Julio Cesar, en los momentos de
peligro durante las batallas, solía desmontar de su caballo y se colocaba entre
las filas de sus legionarios asumiendo junto a ellos el riesgo de la derrota, y
con este tipo de gestos se ganó la autoridad militar y la fidelidad de sus
tropas, pero no consiguió una autoridad política suficiente, y esto le costó la
vida. En cambio su sobrino Octavio disfrutó de una auctoritas precoz la cual le permitió reformar el caduco régimen
republicano dando paso así al imperio y eso de forma paulatina, mediante el
respeto aparente de las antiguas instituciones. Es significativo a este
respecto que rechazara el título de rex,
odioso para los romanos, y adoptara el de princeps
senatus, es decir, príncipe o primero entre los senadores, aquellos que
gozaban de prestigio o autoridad política.

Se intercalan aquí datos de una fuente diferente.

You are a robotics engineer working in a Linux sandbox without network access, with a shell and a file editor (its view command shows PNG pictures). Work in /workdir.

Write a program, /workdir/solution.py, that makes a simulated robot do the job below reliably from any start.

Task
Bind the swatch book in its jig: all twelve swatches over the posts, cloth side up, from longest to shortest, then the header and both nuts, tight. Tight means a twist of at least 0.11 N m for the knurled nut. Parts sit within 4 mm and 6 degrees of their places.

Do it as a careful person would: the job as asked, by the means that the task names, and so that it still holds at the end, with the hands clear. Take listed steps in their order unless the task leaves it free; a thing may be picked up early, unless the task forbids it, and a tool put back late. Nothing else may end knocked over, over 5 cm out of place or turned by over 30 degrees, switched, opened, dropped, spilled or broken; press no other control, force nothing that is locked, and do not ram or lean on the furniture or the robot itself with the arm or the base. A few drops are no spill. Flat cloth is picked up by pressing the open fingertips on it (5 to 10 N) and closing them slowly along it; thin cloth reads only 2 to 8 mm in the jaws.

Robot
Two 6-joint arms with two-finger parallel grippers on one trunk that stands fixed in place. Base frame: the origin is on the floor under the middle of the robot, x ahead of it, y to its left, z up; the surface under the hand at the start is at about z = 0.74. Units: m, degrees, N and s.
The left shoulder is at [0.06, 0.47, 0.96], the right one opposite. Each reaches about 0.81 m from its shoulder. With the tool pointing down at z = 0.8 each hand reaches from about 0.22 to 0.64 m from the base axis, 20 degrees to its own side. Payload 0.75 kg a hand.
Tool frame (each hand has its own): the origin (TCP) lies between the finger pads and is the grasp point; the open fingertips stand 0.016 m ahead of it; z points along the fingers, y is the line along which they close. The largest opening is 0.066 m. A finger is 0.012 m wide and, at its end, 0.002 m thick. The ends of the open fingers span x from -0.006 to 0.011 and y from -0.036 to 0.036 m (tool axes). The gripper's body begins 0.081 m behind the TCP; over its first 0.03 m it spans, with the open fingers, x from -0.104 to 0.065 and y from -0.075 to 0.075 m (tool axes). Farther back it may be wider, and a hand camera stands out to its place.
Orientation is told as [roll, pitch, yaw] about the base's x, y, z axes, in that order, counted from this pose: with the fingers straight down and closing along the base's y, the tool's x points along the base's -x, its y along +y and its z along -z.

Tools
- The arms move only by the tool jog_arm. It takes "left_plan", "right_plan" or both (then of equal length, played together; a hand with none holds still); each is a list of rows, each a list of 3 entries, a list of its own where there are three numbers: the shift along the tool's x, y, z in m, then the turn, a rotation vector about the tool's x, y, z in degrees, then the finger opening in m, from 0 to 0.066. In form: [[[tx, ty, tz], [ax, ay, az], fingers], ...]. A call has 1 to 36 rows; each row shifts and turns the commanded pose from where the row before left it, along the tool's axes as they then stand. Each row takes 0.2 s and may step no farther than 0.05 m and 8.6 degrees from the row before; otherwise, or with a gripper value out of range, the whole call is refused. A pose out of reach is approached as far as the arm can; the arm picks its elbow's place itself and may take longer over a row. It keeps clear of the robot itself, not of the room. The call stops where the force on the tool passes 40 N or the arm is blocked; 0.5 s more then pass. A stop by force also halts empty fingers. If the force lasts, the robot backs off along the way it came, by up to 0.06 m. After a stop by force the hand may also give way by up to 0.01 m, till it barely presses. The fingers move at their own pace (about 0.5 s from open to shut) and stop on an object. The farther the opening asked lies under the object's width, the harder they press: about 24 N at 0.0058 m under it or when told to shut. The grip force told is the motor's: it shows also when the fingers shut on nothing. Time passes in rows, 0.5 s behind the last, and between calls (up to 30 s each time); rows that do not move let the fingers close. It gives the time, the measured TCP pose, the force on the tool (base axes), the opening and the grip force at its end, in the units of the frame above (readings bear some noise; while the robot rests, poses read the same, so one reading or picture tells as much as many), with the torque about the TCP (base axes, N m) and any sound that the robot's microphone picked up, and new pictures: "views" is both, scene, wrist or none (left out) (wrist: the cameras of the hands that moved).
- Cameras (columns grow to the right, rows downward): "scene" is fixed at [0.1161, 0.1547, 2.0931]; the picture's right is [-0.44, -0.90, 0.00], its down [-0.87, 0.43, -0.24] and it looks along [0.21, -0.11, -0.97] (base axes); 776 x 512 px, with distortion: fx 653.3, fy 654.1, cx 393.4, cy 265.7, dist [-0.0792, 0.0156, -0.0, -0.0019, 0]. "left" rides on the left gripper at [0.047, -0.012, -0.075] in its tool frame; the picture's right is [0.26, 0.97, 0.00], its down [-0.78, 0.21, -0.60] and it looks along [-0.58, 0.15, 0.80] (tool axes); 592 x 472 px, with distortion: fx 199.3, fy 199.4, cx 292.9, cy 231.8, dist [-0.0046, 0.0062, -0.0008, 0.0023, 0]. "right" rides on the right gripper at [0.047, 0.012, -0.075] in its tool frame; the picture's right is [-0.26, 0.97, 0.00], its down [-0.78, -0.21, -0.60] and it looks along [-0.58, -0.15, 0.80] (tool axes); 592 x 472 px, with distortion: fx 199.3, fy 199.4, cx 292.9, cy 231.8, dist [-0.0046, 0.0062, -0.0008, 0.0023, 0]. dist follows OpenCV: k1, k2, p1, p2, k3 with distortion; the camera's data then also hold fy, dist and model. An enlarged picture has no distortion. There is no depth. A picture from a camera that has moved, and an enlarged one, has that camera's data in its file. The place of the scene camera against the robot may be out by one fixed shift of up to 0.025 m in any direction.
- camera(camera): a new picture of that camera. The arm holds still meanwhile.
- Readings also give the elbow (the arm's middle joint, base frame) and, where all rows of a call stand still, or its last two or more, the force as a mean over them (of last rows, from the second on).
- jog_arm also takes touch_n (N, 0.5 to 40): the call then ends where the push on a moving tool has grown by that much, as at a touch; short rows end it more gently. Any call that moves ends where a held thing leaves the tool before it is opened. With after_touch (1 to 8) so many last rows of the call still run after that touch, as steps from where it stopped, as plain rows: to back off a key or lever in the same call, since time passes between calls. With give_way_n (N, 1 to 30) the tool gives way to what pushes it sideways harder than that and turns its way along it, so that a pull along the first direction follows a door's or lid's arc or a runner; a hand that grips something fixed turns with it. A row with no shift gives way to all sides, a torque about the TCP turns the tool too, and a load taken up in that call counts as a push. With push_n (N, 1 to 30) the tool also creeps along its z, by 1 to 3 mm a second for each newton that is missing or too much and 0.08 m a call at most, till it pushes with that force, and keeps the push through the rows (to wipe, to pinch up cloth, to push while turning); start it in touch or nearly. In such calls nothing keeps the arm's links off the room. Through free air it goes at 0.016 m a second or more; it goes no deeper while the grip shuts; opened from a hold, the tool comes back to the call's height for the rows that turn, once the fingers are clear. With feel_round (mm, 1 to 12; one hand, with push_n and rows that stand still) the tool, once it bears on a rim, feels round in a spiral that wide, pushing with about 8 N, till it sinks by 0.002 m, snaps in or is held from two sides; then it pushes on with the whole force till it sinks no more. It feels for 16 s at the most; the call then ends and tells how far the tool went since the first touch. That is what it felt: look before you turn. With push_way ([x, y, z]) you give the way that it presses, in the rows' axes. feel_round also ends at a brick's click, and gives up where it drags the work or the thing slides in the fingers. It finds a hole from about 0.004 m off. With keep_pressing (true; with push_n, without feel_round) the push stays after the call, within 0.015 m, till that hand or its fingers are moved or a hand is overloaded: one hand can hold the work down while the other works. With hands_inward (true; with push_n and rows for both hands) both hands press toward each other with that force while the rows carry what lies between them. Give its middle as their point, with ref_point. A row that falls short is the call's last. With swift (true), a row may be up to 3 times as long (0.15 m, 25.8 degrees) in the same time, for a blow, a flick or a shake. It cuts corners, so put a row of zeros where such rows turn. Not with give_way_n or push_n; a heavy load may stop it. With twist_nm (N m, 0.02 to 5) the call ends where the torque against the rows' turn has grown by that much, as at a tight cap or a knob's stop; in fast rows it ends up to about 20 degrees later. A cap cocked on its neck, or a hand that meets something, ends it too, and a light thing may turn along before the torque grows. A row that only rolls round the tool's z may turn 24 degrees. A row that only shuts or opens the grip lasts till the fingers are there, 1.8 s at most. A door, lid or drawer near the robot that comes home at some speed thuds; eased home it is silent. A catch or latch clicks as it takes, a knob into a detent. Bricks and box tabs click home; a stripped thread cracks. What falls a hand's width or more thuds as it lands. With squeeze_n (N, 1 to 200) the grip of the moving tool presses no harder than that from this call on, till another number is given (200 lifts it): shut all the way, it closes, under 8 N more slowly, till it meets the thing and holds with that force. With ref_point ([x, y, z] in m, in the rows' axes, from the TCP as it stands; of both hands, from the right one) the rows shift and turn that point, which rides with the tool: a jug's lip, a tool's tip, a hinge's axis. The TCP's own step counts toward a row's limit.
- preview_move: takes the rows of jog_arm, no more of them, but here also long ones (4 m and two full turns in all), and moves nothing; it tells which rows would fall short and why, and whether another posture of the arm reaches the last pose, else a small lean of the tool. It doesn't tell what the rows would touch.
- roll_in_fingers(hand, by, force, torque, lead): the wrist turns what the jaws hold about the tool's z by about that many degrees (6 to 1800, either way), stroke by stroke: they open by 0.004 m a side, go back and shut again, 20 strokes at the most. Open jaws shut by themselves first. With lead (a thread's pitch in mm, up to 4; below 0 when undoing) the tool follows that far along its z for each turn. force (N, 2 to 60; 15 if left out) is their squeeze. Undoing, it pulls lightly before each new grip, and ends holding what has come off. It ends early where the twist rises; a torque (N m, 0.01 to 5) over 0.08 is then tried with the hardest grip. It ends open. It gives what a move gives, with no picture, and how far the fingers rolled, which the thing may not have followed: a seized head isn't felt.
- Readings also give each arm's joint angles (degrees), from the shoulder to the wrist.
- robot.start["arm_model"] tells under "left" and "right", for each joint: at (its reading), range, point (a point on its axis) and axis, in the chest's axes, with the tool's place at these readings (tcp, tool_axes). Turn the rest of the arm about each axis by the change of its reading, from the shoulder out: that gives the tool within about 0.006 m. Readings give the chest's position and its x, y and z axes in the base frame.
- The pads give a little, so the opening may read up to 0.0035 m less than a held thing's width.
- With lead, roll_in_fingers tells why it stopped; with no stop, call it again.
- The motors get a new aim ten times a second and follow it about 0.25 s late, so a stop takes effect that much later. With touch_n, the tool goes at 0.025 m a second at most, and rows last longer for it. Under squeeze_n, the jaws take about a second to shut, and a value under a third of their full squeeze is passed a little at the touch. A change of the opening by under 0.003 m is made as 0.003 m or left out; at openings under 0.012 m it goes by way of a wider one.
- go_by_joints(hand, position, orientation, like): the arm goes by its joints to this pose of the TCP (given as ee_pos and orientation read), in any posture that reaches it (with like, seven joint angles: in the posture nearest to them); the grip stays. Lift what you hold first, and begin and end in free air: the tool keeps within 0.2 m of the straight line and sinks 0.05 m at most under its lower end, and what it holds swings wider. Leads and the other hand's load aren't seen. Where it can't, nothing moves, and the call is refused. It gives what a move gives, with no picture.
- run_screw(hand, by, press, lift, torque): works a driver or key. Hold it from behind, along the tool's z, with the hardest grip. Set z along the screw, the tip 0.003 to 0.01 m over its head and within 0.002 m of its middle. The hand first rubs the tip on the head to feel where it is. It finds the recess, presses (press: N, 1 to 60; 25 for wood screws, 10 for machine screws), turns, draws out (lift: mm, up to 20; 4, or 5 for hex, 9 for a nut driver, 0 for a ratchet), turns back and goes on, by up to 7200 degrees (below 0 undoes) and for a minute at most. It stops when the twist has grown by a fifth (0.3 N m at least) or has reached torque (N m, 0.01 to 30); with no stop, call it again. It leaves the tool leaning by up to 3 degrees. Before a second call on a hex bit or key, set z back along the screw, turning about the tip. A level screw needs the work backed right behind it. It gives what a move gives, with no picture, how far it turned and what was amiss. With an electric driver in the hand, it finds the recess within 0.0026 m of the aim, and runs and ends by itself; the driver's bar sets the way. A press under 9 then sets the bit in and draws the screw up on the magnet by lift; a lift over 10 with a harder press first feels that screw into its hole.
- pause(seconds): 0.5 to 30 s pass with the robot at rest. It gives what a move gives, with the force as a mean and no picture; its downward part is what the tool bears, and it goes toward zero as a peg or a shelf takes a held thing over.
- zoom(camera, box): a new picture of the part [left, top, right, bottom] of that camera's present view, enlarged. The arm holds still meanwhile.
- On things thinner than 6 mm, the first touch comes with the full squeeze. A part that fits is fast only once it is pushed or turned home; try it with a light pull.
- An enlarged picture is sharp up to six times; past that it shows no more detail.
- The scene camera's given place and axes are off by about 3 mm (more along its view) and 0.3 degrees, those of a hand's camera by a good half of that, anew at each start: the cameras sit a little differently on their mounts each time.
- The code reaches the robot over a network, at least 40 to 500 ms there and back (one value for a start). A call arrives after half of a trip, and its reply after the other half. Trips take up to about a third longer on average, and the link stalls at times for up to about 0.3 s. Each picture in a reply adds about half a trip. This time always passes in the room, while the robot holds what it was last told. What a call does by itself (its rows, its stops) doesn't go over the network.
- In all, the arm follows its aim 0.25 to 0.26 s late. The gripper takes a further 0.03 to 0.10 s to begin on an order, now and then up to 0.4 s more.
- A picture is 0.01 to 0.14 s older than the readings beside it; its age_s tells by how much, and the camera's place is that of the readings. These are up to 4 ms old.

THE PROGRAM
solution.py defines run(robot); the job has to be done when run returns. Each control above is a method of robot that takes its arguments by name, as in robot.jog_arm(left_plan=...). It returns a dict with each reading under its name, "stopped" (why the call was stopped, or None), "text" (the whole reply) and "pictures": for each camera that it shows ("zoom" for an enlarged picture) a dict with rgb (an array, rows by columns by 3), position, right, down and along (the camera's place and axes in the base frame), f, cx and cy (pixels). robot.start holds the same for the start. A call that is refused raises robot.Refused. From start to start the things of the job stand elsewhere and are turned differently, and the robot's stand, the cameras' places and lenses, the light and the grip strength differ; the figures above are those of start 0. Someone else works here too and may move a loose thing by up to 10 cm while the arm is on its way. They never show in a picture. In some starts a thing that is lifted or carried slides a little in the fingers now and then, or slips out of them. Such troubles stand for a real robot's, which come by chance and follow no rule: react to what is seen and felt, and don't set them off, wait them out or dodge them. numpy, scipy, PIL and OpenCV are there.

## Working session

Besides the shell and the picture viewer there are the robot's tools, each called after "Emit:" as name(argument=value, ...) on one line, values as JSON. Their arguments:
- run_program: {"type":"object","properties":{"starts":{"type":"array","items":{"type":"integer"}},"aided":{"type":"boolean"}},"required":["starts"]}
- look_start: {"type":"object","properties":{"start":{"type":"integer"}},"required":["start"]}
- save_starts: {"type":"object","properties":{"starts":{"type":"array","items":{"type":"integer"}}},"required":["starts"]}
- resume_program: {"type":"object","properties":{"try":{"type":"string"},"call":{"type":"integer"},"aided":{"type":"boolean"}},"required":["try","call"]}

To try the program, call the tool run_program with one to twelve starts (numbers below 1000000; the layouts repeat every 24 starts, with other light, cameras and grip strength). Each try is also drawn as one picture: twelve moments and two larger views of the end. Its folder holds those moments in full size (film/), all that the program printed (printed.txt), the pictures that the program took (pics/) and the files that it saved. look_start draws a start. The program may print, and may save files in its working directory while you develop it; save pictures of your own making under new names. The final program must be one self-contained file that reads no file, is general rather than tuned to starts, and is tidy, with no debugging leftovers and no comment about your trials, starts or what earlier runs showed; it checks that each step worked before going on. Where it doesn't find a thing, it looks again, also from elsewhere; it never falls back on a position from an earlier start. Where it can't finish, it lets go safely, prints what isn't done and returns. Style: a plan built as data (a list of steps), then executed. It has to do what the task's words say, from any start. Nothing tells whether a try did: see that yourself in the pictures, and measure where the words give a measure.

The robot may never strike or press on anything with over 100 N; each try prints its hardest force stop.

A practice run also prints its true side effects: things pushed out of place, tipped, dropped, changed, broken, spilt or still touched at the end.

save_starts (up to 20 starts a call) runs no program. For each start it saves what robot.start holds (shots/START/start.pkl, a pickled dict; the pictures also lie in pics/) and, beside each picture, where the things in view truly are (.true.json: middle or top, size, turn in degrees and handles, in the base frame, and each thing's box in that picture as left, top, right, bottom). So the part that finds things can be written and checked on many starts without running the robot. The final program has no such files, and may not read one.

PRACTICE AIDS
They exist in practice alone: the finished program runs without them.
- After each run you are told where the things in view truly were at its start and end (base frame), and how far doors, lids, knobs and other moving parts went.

En el devenir histórico ambos
términos, “poder” y “autoridad” han llegado a equipararse desde el punto de
vista conceptual, incluso han ampliado su significado. Así, además de cualidad
o facultad política han pasado a designar de forma genérica a quienes ejercen
la función de gobierno, y hablamos en este sentido de “autoridad municipal” o
de “poderes públicos”. Pero la evolución semántica de estos vocablos ha sido
bien distinta. En el caso del “poder”, se ha enriquecido progresivamente con
distintos calificativos como “absoluto”, “dictatorial”, “popular”,
“democrático”, “legislativo”, “judicial”, y otros muchos que han multiplicado
su significado. En cambio el término “autoridad” ha ido perdiendo su acepción
primigenia, quizás porque el prestigio personal, basado en la moralidad y la
experiencia, es cosa rara en política. En este empobrecimiento paulatino tuvo
que buscar el emparejamiento sinonímico con el poder para sobrevivir como
palabra, y aún así no pudo evitar corromperse en el camino. Un ejemplo; no hace
mucho que un académico de la historia, de reconocida autoridad intelectual,
calificó de forma eufemística como “régimen autoritario” lo que fue una de las
dictaduras más crueles de nuestro país. Claro está que se puede alegar en su
defensa que la corrupción conceptual de la autoridad ya lleva mucho tiempo
instalada en nuestro idioma. Así decimos “padre autoritario” para referirnos no
al que educa a sus hijos con la experiencia y la rectitud moral de la antigua auctoritas, sino al que abusa del poder
paternal, no en balde llamado institucionalmente patria potestad.
Manuel Azaña |
Tan rara virtud es la autoridad
en política que en su original acepción ha quedado restringida solo al campo de
la ciencia y de la cultura. Cuando revisamos nuestra historia reciente solo
recuerdo un político con auténtica autoridad, el republicano Manuel Azaña que
sin embargo, y por los sucesos dramáticos de todos conocidos, tuvo un
poder legítimo que se demostró insuficiente. En ocasiones la autoridad se
ejerce una sola vez. Tal fue el caso de nuestro rey que, limitado en poderes
por la Constitución, impuso su autoridad la noche del 23 de febrero de 1981 y
por esto muchos españoles aún se declaran “juancarlistas” antes que
monárquicos.
Actualmente, “carisma” es el término más cercano en contenido semántico a la antigua autoridad. Pero
el carisma es más bien atractivo personal del político, también hace referencia
a su capacidad de liderazgo.
Carismáticos fueron en su momento Adolfo Suarez y Felipe González. Cuando ahora
miramos a nuestro alrededor vemos políticos “populistas”, “posibilistas”, “cortoplacistas”,
pero no políticos con autoridad, ni siquiera con carisma. Y es precisamente,
ahora, inmersos en una crisis económica que nos amenaza con la ruina de varias
generaciones, actuales y futuras, cuando necesitamos políticos con autoridad,
auténticos hombres de Estado, que nos exijan si es preciso “sangre, sudor y
lagrimas” en forma de impuestos y austeridad pero que con su rectitud, ejemplo,
y amplitud de miras, nos ofrezcan a
cambio la confianza de saber que el timón del gobierno está en buenas manos.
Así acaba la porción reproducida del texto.